- Date: May 6–28, 2022
- Edition: 40th
- Location: First, second, third rounds: Campus sites Remainder: Champaign, Illinois
- Venue: Khan Outdoor Tennis Complex Hosted by: University of Illinois Urbana-Champaign

Champions

Women's singles
- Peyton Stearns (Texas)

Women's doubles
- Jaeda Daniel and Nell Miller (NC State)

Women's team
- Texas
- ← 2021 · NCAA Division I Women's Tennis Championships · 2023 →

= 2022 NCAA Division I Women's Tennis Championships =

The 2022 NCAA Division I Women's Tennis Championships were the women's tennis tournaments played from May 6 to May 28, 2022, at campus sites and Champaign, Illinois at the Khan Outdoor Tennis Complex. It was the 40th edition of the NCAA Division I Women's Tennis Championship.

==Women's team championship==
There were 64 teams selected to the women's team championship, 31 of which were automatic qualifiers from each Division I conference. The remaining 33 teams were selected at-large. Teams played two rounds of single-elimination matches in groups of four from May 6–7 or 7–8 at campus sites; the winners of those regionals advanced to a super-regional round, also held at campus sites. The remaining eight teams advanced to the championship rounds in Champaign, Illinois.

===Automatic qualifiers===
The following 31 teams were automatic qualifiers, representing their conferences:

| Conference | Team |
|---|---|
| ACC | Duke |
| American | Memphis |
| ASUN | Stetson |
| Atlantic 10 | VCU |
| Big East | Xavier |
| Big Sky | Northern Arizona |
| Big South | Charleston Southern |
| Big Ten | Michigan |
| Big 12 | Texas |
| Big West | UC Santa Barbara |
| CAA | William & Mary |
| Conference USA | Old Dominion |
| Horizon | Youngstown State |
| Ivy | Princeton |
| MAAC | Quinnipiac |
| MAC | Ball State |
| MEAC | South Carolina State |
| Missouri Valley | Illinois State |
| Mountain West | San Diego State |
| Northeast | Bryant |
| Ohio Valley | Southeast Missouri State |
| Pac-12 | Stanford |
| Patriot | Army |
| SEC | Texas A&M |
| Southern | Furman |
| Southland | Texas A&M–Corpus Christi |
| Summit | Denver |
| Sun Belt | South Alabama |
| SWAC | Jackson State |
| WAC | New Mexico State |
| West Coast | Pepperdine |

===National seeds===
Sixteen teams were selected as national seeds, and were guaranteed to host for the first two rounds, if they submitted a bid and met criteria.
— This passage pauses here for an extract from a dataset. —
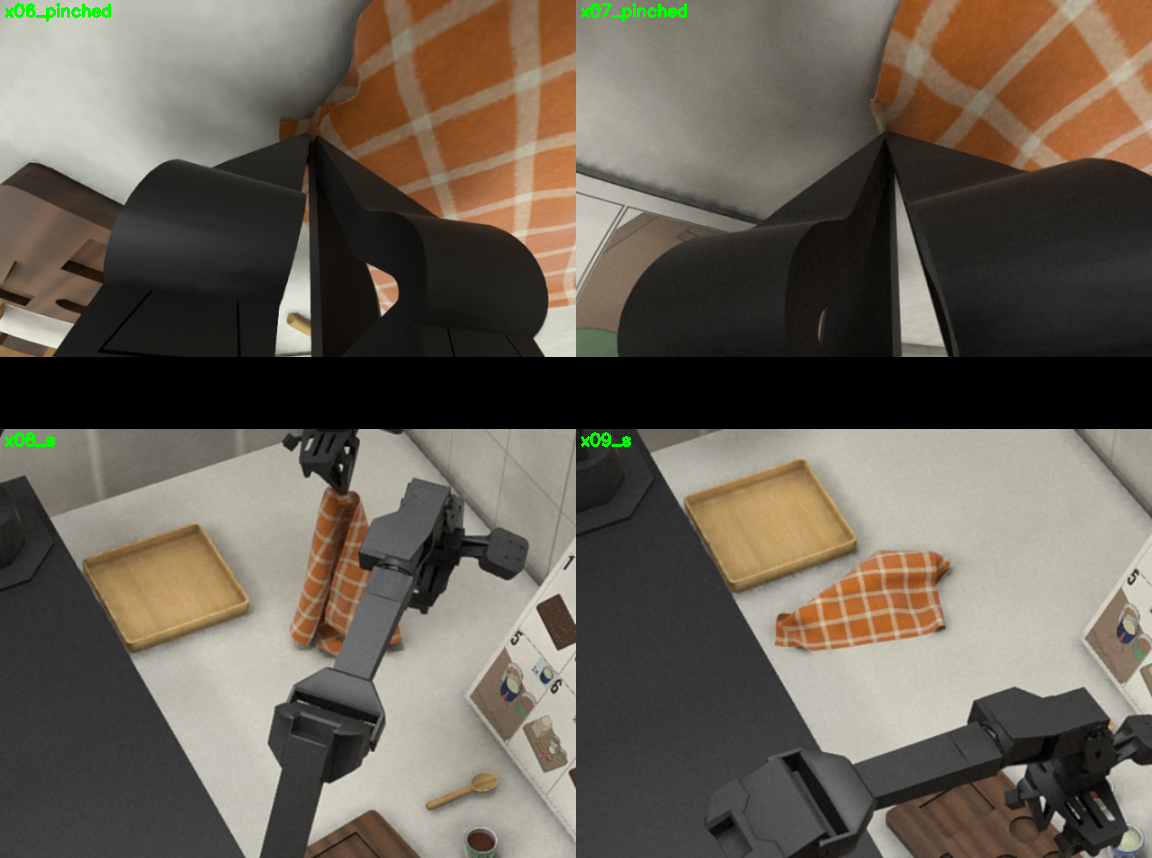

1. North Carolina (semifinals)

2. Oklahoma (runner-up)

3. Duke (semifinals)

4. Texas (National Champions)

5. Virginia (quarterfinals)

6. NC State (quarterfinals)

7. Texas A&M (quarterfinals)

8. Pepperdine (quarterfinals)

9. Miami (FL) (Super Regionals)

10. Ohio State (second round)

11. California (Super Regionals)

12. Oklahoma State (Super Regionals)

13. Auburn (Super Regionals)

14. Georgia (Super Regionals)

15. Stanford (Super Regionals)

16. Florida (Super Regionals)

===Bracket===
Bold indicates winner. Host institutions for the first two rounds and Super Regionals are marked with an asterisk (*).

Bracket source:

==Women's singles championship==
There were 64 singles players selected to the women's singles championship, 15 of which were automatic qualifiers from each Division I conference with an eligible team ranked in the ITA Top 125. The remaining 49 players were selected at-large. The tournament was played following the team championship from May 23–28 in Champaign, Illinois.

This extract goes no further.